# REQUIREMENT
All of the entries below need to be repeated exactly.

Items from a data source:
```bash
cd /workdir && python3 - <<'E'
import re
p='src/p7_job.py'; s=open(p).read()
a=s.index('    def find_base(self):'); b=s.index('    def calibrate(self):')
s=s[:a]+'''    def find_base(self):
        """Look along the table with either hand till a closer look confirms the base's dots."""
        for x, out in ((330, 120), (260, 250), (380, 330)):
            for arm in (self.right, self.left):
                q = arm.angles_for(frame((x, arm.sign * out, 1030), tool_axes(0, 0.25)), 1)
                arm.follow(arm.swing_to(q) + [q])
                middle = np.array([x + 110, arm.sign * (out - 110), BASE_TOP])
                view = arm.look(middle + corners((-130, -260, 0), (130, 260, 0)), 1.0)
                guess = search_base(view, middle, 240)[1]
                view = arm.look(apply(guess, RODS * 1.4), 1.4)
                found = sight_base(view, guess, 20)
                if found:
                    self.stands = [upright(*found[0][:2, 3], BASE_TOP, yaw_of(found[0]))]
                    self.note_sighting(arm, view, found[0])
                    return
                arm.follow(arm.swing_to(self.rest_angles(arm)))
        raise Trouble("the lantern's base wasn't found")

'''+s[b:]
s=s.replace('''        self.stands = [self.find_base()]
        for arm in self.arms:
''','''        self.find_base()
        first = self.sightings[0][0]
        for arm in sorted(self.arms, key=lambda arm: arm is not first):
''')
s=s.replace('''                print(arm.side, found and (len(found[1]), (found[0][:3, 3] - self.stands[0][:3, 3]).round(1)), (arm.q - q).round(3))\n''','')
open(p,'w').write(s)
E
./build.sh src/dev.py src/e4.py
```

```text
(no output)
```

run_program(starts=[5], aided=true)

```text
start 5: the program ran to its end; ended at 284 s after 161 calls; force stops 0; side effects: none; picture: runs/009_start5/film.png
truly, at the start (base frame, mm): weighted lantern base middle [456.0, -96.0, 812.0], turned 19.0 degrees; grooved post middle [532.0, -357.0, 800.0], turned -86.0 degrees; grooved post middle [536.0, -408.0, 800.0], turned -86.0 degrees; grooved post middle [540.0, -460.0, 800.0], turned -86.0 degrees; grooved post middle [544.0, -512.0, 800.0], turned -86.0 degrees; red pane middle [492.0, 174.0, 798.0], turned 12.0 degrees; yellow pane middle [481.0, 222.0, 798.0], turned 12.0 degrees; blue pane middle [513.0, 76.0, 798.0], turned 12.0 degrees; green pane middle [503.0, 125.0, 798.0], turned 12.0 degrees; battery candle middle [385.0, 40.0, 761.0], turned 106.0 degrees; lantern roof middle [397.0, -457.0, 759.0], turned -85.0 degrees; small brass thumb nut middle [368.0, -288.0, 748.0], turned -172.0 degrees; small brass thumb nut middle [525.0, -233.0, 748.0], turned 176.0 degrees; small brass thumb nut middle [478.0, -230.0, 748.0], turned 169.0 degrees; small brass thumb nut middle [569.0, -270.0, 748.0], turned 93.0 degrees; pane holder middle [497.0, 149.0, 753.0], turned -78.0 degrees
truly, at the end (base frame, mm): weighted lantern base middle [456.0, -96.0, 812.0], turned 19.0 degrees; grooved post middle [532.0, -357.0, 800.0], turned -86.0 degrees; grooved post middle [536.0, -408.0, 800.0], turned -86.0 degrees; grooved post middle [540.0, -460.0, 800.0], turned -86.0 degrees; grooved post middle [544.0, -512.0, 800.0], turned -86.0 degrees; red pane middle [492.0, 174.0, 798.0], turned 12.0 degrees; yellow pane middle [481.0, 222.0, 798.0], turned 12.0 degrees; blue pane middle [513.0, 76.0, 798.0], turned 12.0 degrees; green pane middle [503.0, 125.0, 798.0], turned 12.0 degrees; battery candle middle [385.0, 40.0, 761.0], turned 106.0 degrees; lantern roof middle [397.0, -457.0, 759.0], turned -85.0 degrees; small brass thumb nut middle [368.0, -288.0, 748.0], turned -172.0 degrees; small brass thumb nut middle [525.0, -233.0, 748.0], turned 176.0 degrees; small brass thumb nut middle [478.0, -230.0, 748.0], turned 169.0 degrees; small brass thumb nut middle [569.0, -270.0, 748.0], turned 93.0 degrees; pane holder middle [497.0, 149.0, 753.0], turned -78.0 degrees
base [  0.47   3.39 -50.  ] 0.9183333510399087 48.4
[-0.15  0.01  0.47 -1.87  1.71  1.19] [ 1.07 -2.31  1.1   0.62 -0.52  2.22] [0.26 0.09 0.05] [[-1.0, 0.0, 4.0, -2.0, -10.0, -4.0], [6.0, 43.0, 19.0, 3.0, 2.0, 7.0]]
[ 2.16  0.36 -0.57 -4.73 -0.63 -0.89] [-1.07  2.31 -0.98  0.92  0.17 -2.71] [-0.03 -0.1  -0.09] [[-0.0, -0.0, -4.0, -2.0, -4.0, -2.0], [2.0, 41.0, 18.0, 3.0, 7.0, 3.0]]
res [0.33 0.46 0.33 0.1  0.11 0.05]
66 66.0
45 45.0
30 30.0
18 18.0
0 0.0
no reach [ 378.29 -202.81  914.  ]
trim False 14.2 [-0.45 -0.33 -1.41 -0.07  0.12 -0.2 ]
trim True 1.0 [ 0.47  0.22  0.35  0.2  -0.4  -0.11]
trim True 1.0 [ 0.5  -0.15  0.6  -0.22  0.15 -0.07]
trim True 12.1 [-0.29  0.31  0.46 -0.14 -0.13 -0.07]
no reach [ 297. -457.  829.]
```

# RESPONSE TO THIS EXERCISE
```bash
cd /workdir && python3 - <<'E'
import re
p='src/p7_job.py'; s=open(p).read()
a=s.index('    def find_base(self):'); b=s.index('    def calibrate(self):')
s=s[:a]+'''    def find_base(self):
        """Look along the table with either hand till a closer look confirms the base's dots."""
        for x, out in ((330, 120), (260, 250), (380, 330)):
            for arm in (self.right, self.left):
                q = arm.angles_for(frame((x, arm.sign * out, 1030), tool_axes(0, 0.25)), 1)
                arm.follow(arm.swing_to(q) + [q])
                middle = np.array([x + 110, arm.sign * (out - 110), BASE_TOP])
                view = arm.look(middle + corners((-130, -260, 0), (130, 260, 0)), 1.0)
                guess = search_base(view, middle, 240)[1]
                view = arm.look(apply(guess, RODS * 1.4), 1.4)
                found = sight_base(view, guess, 20)
                if found:
                    self.stands = [upright(*found[0][:2, 3], BASE_TOP, yaw_of(found[0]))]
                    self.note_sighting(arm, view, found[0])
                    return
                arm.follow(arm.swing_to(self.rest_angles(arm)))
        raise Trouble("the lantern's base wasn't found")

'''+s[b:]
s=s.replace('''        self.stands = [self.find_base()]
        for arm in self.arms:
''','''        self.find_base()
        first = self.sightings[0][0]
        for arm in sorted(self.arms, key=lambda arm: arm is not first):
''')
s=s.replace('''                print(arm.side, found and (len(found[1]), (found[0][:3, 3] - self.stands[0][:3, 3]).round(1)), (arm.q - q).round(3))\n''','')
open(p,'w').write(s)
E
./build.sh src/dev.py src/e4.py
```

```text
(no output)
```

run_program(starts=[5], aided=true)

```text
start 5: the program ran to its end; ended at 284 s after 161 calls; force stops 0; side effects: none; picture: runs/009_start5/film.png
truly, at the start (base frame, mm): weighted lantern base middle [456.0, -96.0, 812.0], turned 19.0 degrees; grooved post middle [532.0, -357.0, 800.0], turned -86.0 degrees; grooved post middle [536.0, -408.0, 800.0], turned -86.0 degrees; grooved post middle [540.0, -460.0, 800.0], turned -86.0 degrees; grooved post middle [544.0, -512.0, 800.0], turned -86.0 degrees; red pane middle [492.0, 174.0, 798.0], turned 12.0 degrees; yellow pane middle [481.0, 222.0, 798.0], turned 12.0 degrees; blue pane middle [513.0, 76.0, 798.0], turned 12.0 degrees; green pane middle [503.0, 125.0, 798.0], turned 12.0 degrees; battery candle middle [385.0, 40.0, 761.0], turned 106.0 degrees; lantern roof middle [397.0, -457.0, 759.0], turned -85.0 degrees; small brass thumb nut middle [368.0, -288.0, 748.0], turned -172.0 degrees; small brass thumb nut middle [525.0, -233.0, 748.0], turned 176.0 degrees; small brass thumb nut middle [478.0, -230.0, 748.0], turned 169.0 degrees; small brass thumb nut middle [569.0, -270.0, 748.0], turned 93.0 degrees; pane holder middle [497.0, 149.0, 753.0], turned -78.0 degrees
truly, at the end (base frame, mm): weighted lantern base middle [456.0, -96.0, 812.0], turned 19.0 degrees; grooved post middle [532.0, -357.0, 800.0], turned -86.0 degrees; grooved post middle [536.0, -408.0, 800.0], turned -86.0 degrees; grooved post middle [540.0, -460.0, 800.0], turned -86.0 degrees; grooved post middle [544.0, -512.0, 800.0], turned -86.0 degrees; red pane middle [492.0, 174.0, 798.0], turned 12.0 degrees; yellow pane middle [481.0, 222.0, 798.0], turned 12.0 degrees; blue pane middle [513.0, 76.0, 798.0], turned 12.0 degrees; green pane middle [503.0, 125.0, 798.0], turned 12.0 degrees; battery candle middle [385.0, 40.0, 761.0], turned 106.0 degrees; lantern roof middle [397.0, -457.0, 759.0], turned -85.0 degrees; small brass thumb nut middle [368.0, -288.0, 748.0], turned -172.0 degrees; small brass thumb nut middle [525.0, -233.0, 748.0], turned 176.0 degrees; small brass thumb nut middle [478.0, -230.0, 748.0], turned 169.0 degrees; small brass thumb nut middle [569.0, -270.0, 748.0], turned 93.0 degrees; pane holder middle [497.0, 149.0, 753.0], turned -78.0 degrees
base [  0.47   3.39 -50.  ] 0.9183333510399087 48.4
[-0.15  0.01  0.47 -1.87  1.71  1.19] [ 1.07 -2.31  1.1   0.62 -0.52  2.22] [0.26 0.09 0.05] [[-1.0, 0.0, 4.0, -2.0, -10.0, -4.0], [6.0, 43.0, 19.0, 3.0, 2.0, 7.0]]
[ 2.16  0.36 -0.57 -4.73 -0.63 -0.89] [-1.07  2.31 -0.98  0.92  0.17 -2.71] [-0.03 -0.1  -0.09] [[-0.0, -0.0, -4.0, -2.0, -4.0, -2.0], [2.0, 41.0, 18.0, 3.0, 7.0, 3.0]]
res [0.33 0.46 0.33 0.1  0.11 0.05]
66 66.0
45 45.0
30 30.0
18 18.0
0 0.0
no reach [ 378.29 -202.81  914.  ]
trim False 14.2 [-0.45 -0.33 -1.41 -0.07  0.12 -0.2 ]
trim True 1.0 [ 0.47  0.22  0.35  0.2  -0.4  -0.11]
trim True 1.0 [ 0.5  -0.15  0.6  -0.22  0.15 -0.07]
trim True 12.1 [-0.29  0.31  0.46 -0.14 -0.13 -0.07]
no reach [ 297. -457.  829.]
```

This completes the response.